- Korean film poster for Die Bad
- Hangul: 죽거나 혹은 나쁘거나
- Hanja: 죽거나 或은 나쁘거나
- RR: Jukgeona hogeun nappeugeona
- MR: Chukkŏna hogŭn nappŭgŏna
- Directed by: Ryoo Seung-wan
- Written by: Ryoo Seung-wan
- Produced by: Kim Sun-guk Seung Heung-chan
- Starring: Ryoo Seung-wan Park Sung-bin Ryoo Seung-bum Bae Jung-shik
- Cinematography: Jo Yong-gyu Choi Young-hwan
- Edited by: Kang Myeong-hwan
- Music by: Kim Dong-kyu Kim Sung-hyun
- Distributed by: CNP Entertainment
- Release date: October 12, 2000 (Pusan International Film Festival);
- Running time: 98 minutes
- Country: South Korea
- Language: Korean
- Budget: US$261,000

= Die Bad =

Die Bad is a 2000 South Korean film. It was the debut film of director Ryoo Seung-wan and starred the director and his brother Ryoo Seung-bum along with Park Sung-bin and Bae Jung-shik. The film consists of four distinct parts that were originally created as short films. The parts are connected through the main story of the protagonist Sung-bin's descent into a life of crime.

==Plot==
The first of the film's four parts is titled Rumble. The events start with two groups of rival teenagers hanging out in a bar, playing pool. They end up fighting and the main character Park Sung-bin accidentally kills another youth. He is thrown to prison for the next seven years.
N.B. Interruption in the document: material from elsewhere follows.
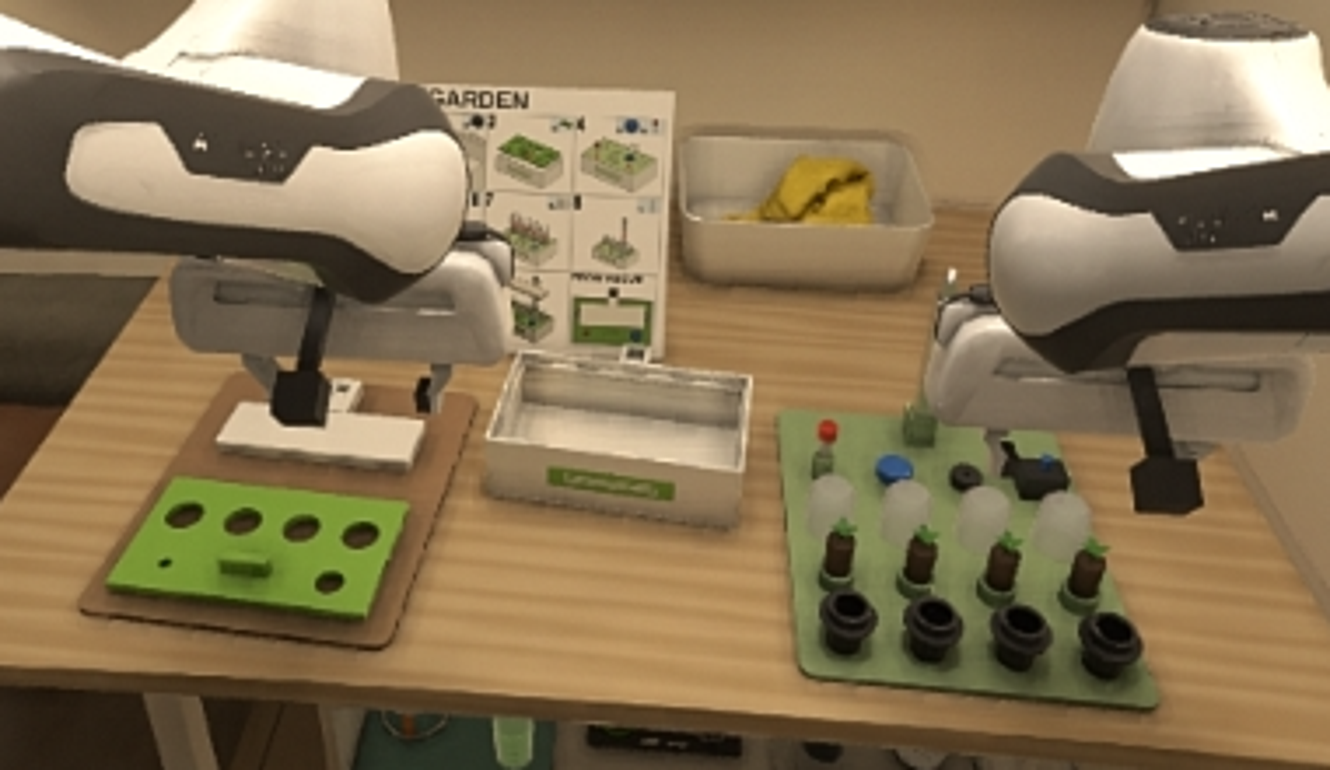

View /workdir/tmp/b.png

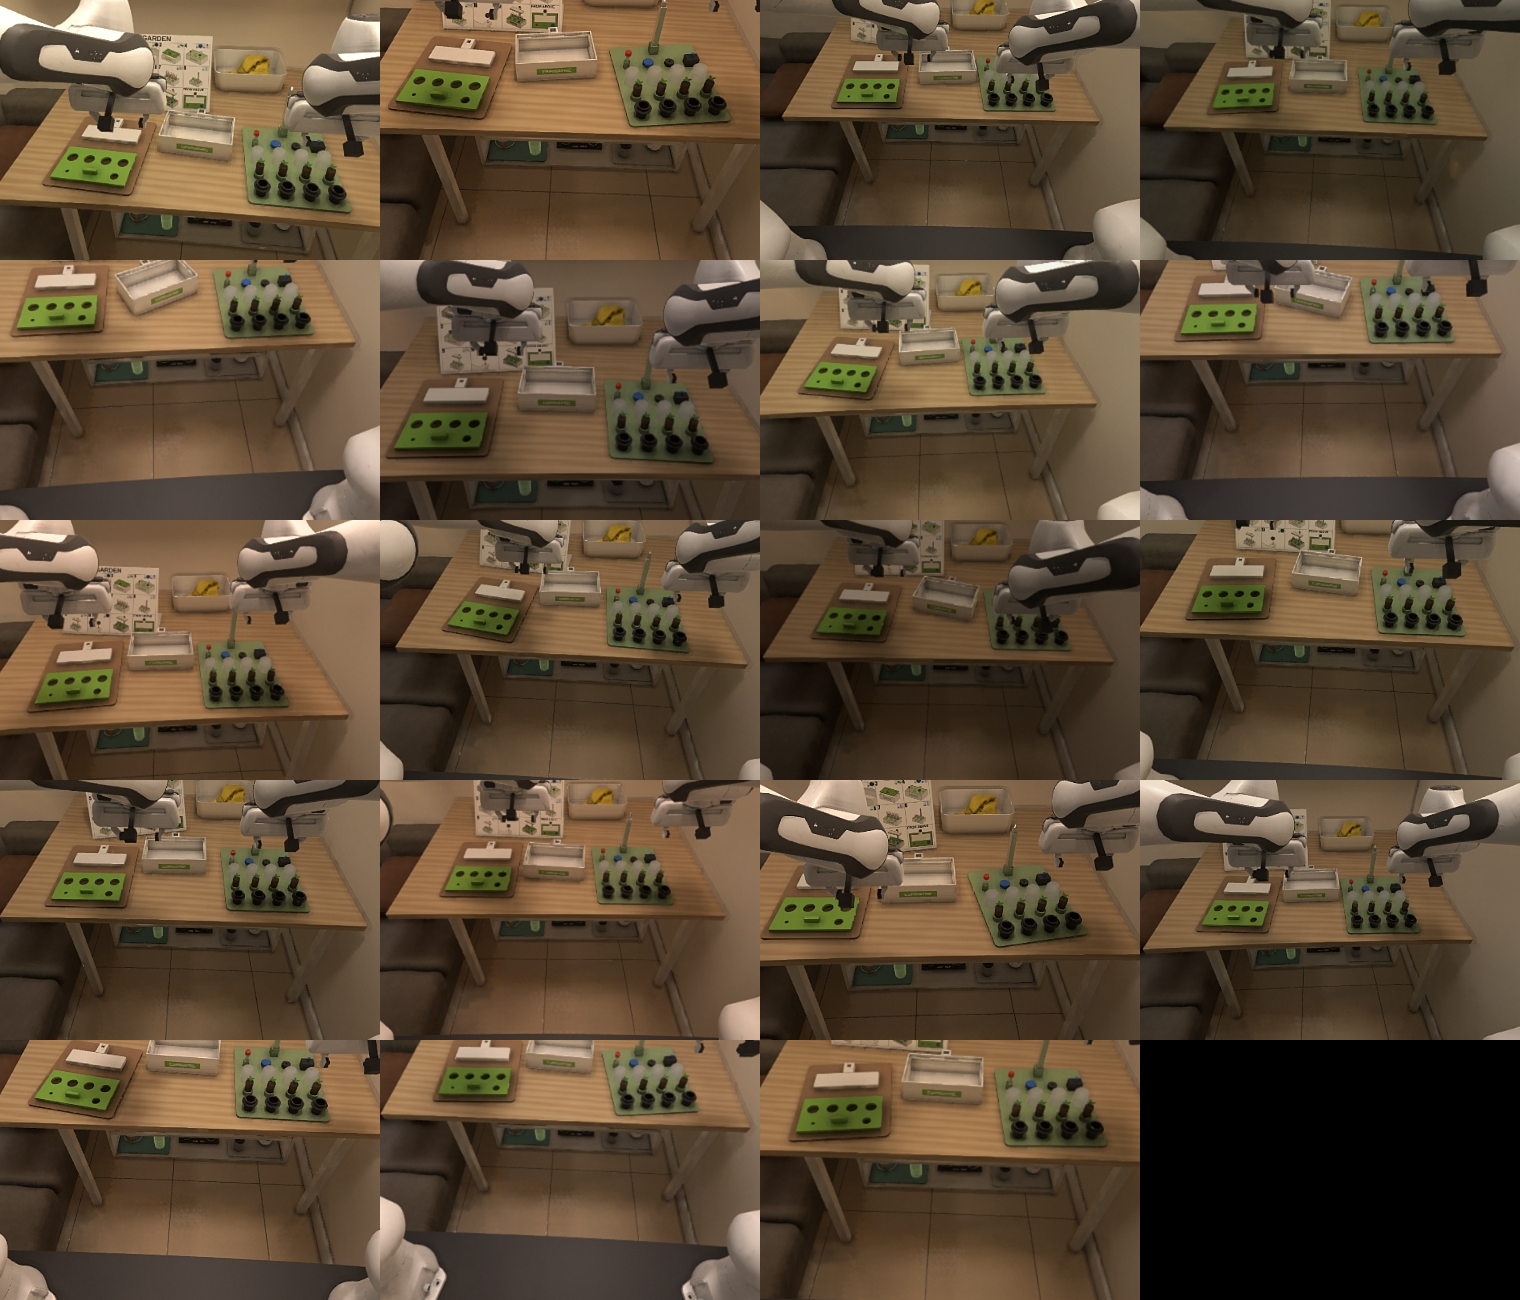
The second part is titled Nightmare after the dreams Sung-bin still has about the man he killed. Sung-bin is trying to get back on track after being released from prison. He manages to get a job in a garage with the help of his brother, but his father still seems to loathe him for his past misdeeds. Eventually Sung-bin ends up saving a local crime boss, Kim Tae-hoon from a brutal beating and gets a job from him.

The next segment, Modern Man, intermixes fake documentary style interviews with a long fight between Kim Tae-hoon and Suk-hwan, an old friend of Sung-bin who was with him on the night that Sung-bin killed the man. Suk-hwan is now a police officer and his part of the interview tells about his job fighting crime while Kim Tae-hoon's interview segments show him speaking about his career in crime.

The last, longest segment is titled Die Bad. Sung-bin is taking control of his own group after Kim Tae-hoon is taken to prison. Sung-bin recruits a gang of youths, including Suk-hwan's brother, to serve as knife fodder in largely meaningless fights. In the end, Suk-hwan confronts and kills Sung-bin, but his brother is also killed.

== American remake ==
A Hollywood remake is currently in development. Universal Studios bought the remake rights and in November 2008, it was announced that director Marc Forster was attached to direct. It will be produced by Foster and his producing partner Brad Simpson at their Apparatus Productions along with Vertigo Entertainment's Roy Lee and Overnight Productions' Doug Davison and Rick Schwartz.

Screenwriter Brad Ingelsby was hired to write the screenplay. Ingelsby made a name for himself in March 2008 by selling his debut spec script The Low Dweller to Relativity Media for $650,000 against $1.1 million. That project has Leonardo DiCaprio attached to produce and possibly star through his Appian Way Productions and has Ridley Scott attached to produce through his Scott Free Productions.

As of January 2011, there is currently no movement on the Die Bad remake.